FIG. 3 is a perspective view showing a portion of the thinning and weeding system of FIG. 1, including a plunger defining two gaps, as the plunger eradicates a plant disposed within a bed of plants.

FIG. 4 is a perspective view showing the portion of the thinning and weeding system of

FIG. 3, including the plunger, as the plunger passes over a plant disposed within the bed of plants.

FIG. 5 is a side perspective view showing a portion of the thinning and weeding system of FIG. 1, including a lower frame that supports the plunger of FIG. 3.

FIG. 6 is a rear perspective view showing the portion of the thinning and weeding system of FIG. 5, including the lower frame that supports the plunger of FIG. 3.

FIG. 7 is a flow chart of an example process for thinning and/or weeding crops.

FIG. 8 is a side perspective view showing a portion of a thinning and weeding system, including a plunger defining a single gap.

FIG. 9 is a side perspective view showing a portion of a thinning and weeding system, including a plunger formed as a stake.

FIG. 10 is a perspective view showing a portion of a thinning and weeding system, including a plunger that has wide, spaced apart teeth.

FIG. 11 is a rear perspective view of the thinning and weeding system of FIG. 1, attached to a tractor.

Like reference symbols in the various figures indicate like elements.

DETAILED DESCRIPTION

A thinning and weeding system for thinning and weeding a variety of crops will be described below. In some embodiments, the thinning and weeding system includes mechanical plungers, a machine vision system, and associated control elements that allow the thinning and weeding system to mechanically remove undesired crops and save desired crops in an automated manner, thereby substantially eliminating a need to use chemical treatments for thinning and weeding the crops. In some examples, the crops may be planted by seed. Example crops that may be thinned and weeded by the thinning and weeding system include beets, carrots, lettuce, romaine, onions, parsnips, radishes, rutabagas, spinach, corn, turnips, and other crops.

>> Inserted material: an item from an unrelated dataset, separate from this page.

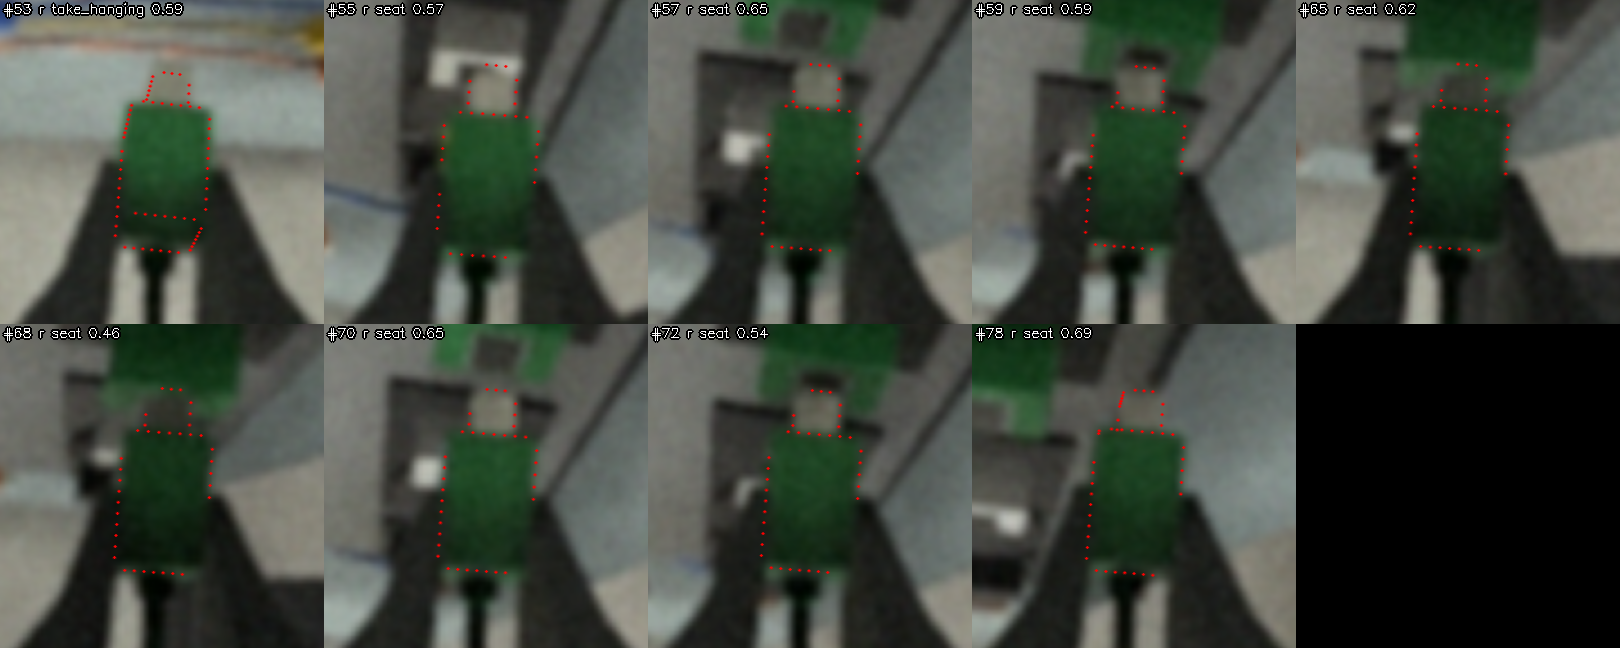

FIGS. 1 and 2 display rear and front perspective views, respectively, of a thinning and weeding system 100 that is operable to mechanically thin and weed a variety crops in an automated manner. In some examples, the thinning and weeding system 100 may be configured to operate autonomously, as will be described in more detail below, or may be configured to operate with other vehicles, as will be described in detail with respect to FIG. 11. In the example of FIGS. 1 and 2, the thinning and weeding system 100 is positioned over two spaced apart beds 101 of plants 103 that are located in a field of plants. As illustrated, the plants 103 are arranged in two opposing seed lines 105 along a surface 107 of each bed 101. In some examples, the beds 101 may be spaced about 14 inches to about 22 inches (e.g., 18 inches) apart, depending on the type of plants 103 being cultivated in the beds 101. In some examples, the two opposing seed lines 105 of plants 103 may be spaced about 10 inches to about 14 inches (e.g., 12 inches) apart along the bed 101, depending on the type of plants 103 being cultivated in the beds 101. In some examples, the plants 103 may be spaced about ½ inch to about 2 inches (e.g., 1.75 inches) apart, depending on the type of plants 103 being cultivated.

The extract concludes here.